Puis doucement les sorts en même temps pour les branler délicatement.
Le calme ne dure pas bien longtemps, mon oncle Michel rompt le silence le premier en me disant.
« Allé pompe salope! »
Tout en m’appuyant sur la tête pour me forcer à le sucer.
J’ouvre grand la bouche et enfourne sa bite tout en continuant à strurber celle de Marc qui prend de plus en plus de volume.
Je prends bien mon temps à m’appliquer sur cette belle bite que je commence à voir l’habitude de sucer.
J’aspire le gland puis joue avec le prépuce avec ma langue.
Michel pousse des soupirs de plaisir et se laisse aller avachi sur le canapé, la tête basculé en arrière.
Il se régale et moi aussi.
Je le pompe vigoureusement deux ou trois minutes puis je passe à la pine de Marc qui n’attend que ça.
Son gland et tout mouillé je commence par le lécher pour récupérer les quelques perles qui sortent.
Il me donne des petits coups de bassin pour limer la gueule en douceur.
C’est trop bon, il prend un pied fou dans ma bouche.
Je les suce à tour de rôle une bonne demi heure, puis je monte sur Marc, face à lui et m’empale sur sa queue en douceur.
Il passe ses mains derrière mes reins et m’attrape par les fesses pour me bourrer le trou.
Je sens bien sa grosse pine me régaler la rondelle.
Michel se redresse et me fou sa bite dans la bouche.
Je suis encore en train de faire la salope, hum, je le suce en fond de gorge lui donnant ainsi un maximum de plaisir.
Marc continue de casser le cul et de me faire jouir du trou comme une petite chienne, je sens que je suis bien ouvert.
Marc se retire et me fais mettre les jambes écartées sur le canapé et les bras sur le dossier.
Il se met debout et remet sa bite dans mon cul de PD.
Il y va à bonne allure, me traitant de tout les noms.
Au bout d’un petit moment de gavage de cul, il se retire à nouveau et c’est mon oncle qui prend le relais.
J’ai le jambes qui se dérobent tellement c’est bon.
Mon oncle me défonce bien le cul, sa queue et dure comme du béton.
Il la rentre et la sort pour éviter de jouir trop vite, moi je crie tellement j’en veux encore, tellement j’ai faim de leurs bonnes queues.
Il m’attrape par les anches et continue à me limer le cul comme un malade.
Je tremble de tout les côtés, je prends un pied d’enfer et mon oncle aussi on dirait. Je prends la bite de Marc et la remets en bouche.
Je la tète frénétiquement, je veux son jus de mec, je lui lèche les couilles, remonte sur la hampe et englouti son gros gland.
Elle sent fort comme j’aime.
Marc me pousse sur la nuque et me baise la gueule à grands coups de queue.

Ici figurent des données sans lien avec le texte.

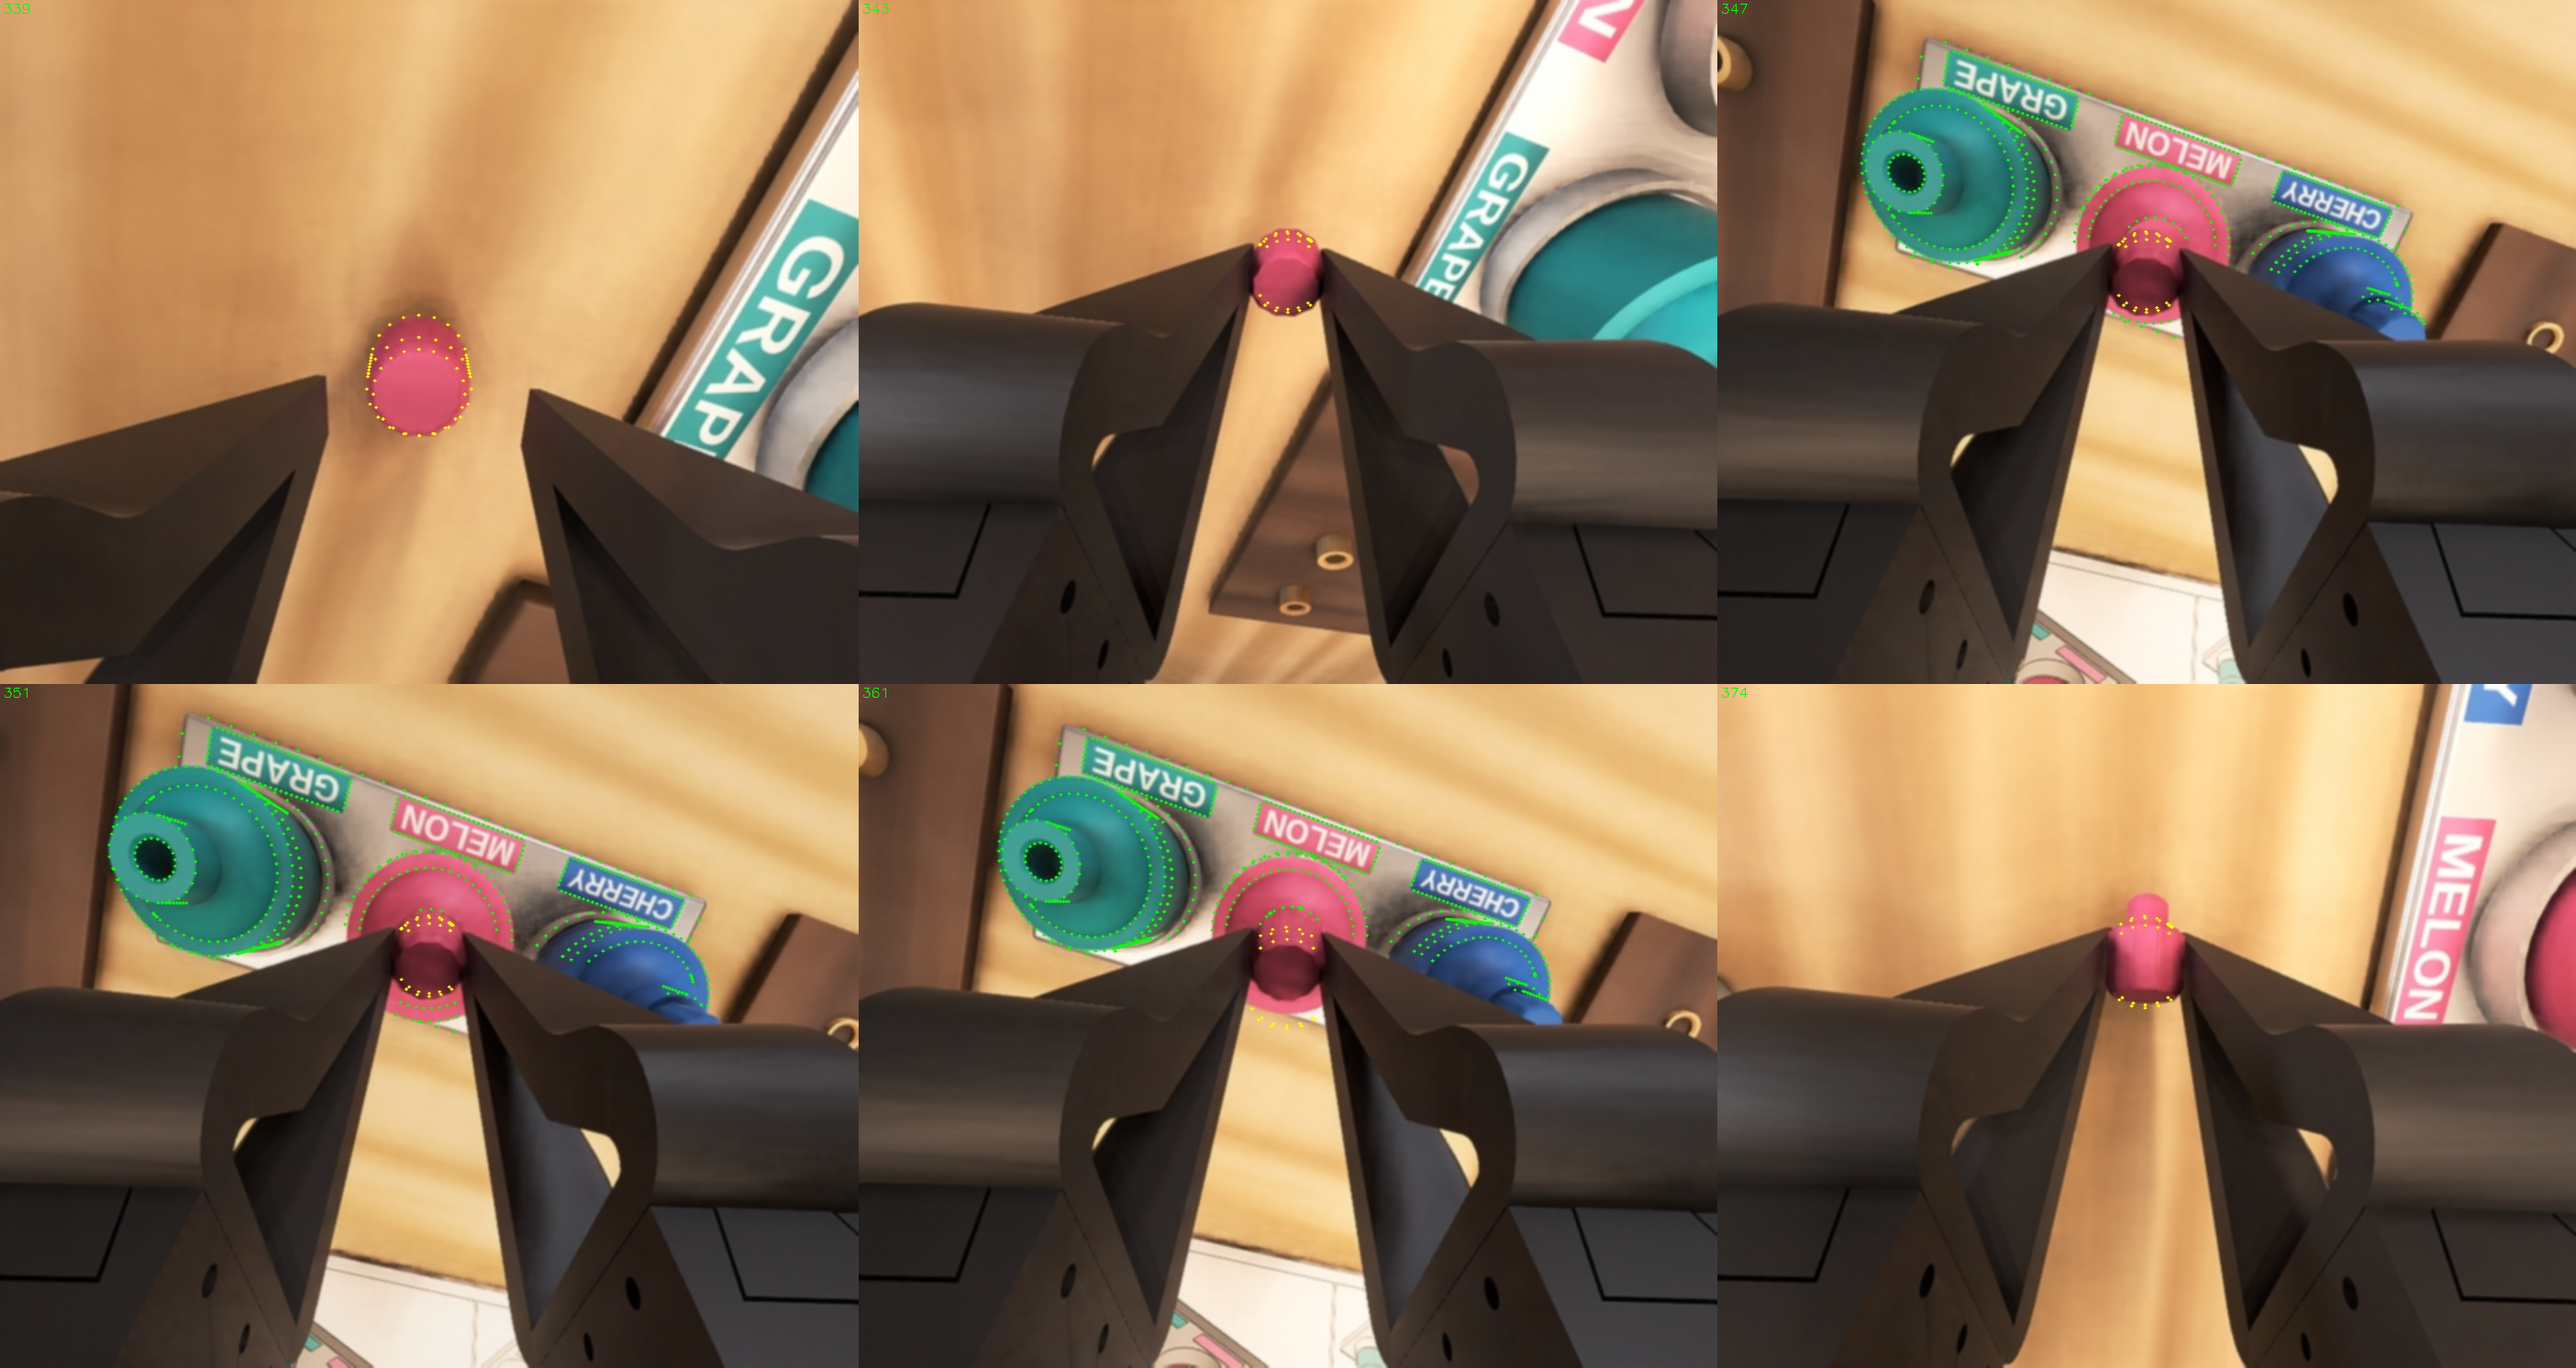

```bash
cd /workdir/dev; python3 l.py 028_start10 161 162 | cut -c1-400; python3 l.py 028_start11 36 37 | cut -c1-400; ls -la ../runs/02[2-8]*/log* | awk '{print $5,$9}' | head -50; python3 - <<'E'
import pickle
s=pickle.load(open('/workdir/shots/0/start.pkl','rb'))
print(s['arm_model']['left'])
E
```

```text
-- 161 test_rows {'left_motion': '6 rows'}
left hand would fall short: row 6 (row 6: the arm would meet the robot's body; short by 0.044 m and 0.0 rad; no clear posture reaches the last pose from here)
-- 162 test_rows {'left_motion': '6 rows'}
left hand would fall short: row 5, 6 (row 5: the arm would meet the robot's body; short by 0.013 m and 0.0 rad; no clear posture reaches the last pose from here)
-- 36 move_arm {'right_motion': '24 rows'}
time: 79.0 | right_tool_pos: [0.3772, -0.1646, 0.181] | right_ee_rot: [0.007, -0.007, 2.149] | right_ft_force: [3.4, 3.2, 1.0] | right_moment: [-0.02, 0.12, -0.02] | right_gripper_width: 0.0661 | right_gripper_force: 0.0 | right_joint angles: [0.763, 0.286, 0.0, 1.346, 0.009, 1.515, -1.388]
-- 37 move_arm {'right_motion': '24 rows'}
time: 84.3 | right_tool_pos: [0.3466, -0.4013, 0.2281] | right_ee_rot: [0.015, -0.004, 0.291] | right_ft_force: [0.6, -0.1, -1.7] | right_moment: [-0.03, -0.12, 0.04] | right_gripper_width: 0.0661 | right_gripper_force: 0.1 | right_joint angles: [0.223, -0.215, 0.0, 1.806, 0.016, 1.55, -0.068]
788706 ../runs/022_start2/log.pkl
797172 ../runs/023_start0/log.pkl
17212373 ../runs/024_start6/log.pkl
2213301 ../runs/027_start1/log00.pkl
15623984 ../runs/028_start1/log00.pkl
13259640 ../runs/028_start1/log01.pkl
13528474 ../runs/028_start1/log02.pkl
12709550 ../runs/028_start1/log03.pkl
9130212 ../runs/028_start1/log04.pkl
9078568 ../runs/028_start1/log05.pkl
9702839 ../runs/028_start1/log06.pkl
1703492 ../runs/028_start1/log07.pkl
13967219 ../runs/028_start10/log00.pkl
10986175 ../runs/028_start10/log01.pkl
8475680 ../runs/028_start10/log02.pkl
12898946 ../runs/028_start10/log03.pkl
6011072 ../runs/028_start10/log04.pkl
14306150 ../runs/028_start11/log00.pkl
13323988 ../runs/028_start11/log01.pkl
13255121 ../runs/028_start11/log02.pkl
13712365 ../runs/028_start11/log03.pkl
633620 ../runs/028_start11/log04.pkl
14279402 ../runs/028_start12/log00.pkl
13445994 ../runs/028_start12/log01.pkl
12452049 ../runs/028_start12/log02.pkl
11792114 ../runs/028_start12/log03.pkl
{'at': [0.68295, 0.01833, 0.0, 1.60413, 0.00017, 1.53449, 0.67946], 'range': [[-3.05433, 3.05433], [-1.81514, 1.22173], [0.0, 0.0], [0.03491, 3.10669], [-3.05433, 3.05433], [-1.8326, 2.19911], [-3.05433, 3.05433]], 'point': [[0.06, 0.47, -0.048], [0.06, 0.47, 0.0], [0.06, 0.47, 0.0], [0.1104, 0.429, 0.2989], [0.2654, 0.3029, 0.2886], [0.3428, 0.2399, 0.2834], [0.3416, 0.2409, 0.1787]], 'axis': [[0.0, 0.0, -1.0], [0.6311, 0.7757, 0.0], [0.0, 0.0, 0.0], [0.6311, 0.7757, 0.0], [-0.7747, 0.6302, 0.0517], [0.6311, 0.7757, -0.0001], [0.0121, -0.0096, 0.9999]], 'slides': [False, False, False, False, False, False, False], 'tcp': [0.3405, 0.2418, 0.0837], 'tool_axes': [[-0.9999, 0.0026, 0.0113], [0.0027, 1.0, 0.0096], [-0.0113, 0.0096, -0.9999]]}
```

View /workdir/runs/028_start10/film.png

Je m’étouffe tellement il la rentre profondément dans ma bouche.
Je sens le gland me frotter la grotte.
On reste ainsi une bonne dizaine de minutes.
Je n’arrête pas de mouiller du cul tellement je me fais déboîter.
Mon oncle y met tout son ardeur, me tirant sur la ficelle du string et me donnant des petites baffes les fesses.
Je passe ma main sous ma robe et chope ma bite raide de désir.
Je commence à me branler en cadence avec mes deux baiseurs quand soudain, on entends la voiture de mon père se garer dans l’allée.
J’ai le cœur qui bat à deux mille à l’heure.
Il est de retour, je vais enfin me faire baiser par la grosse bite de mon père.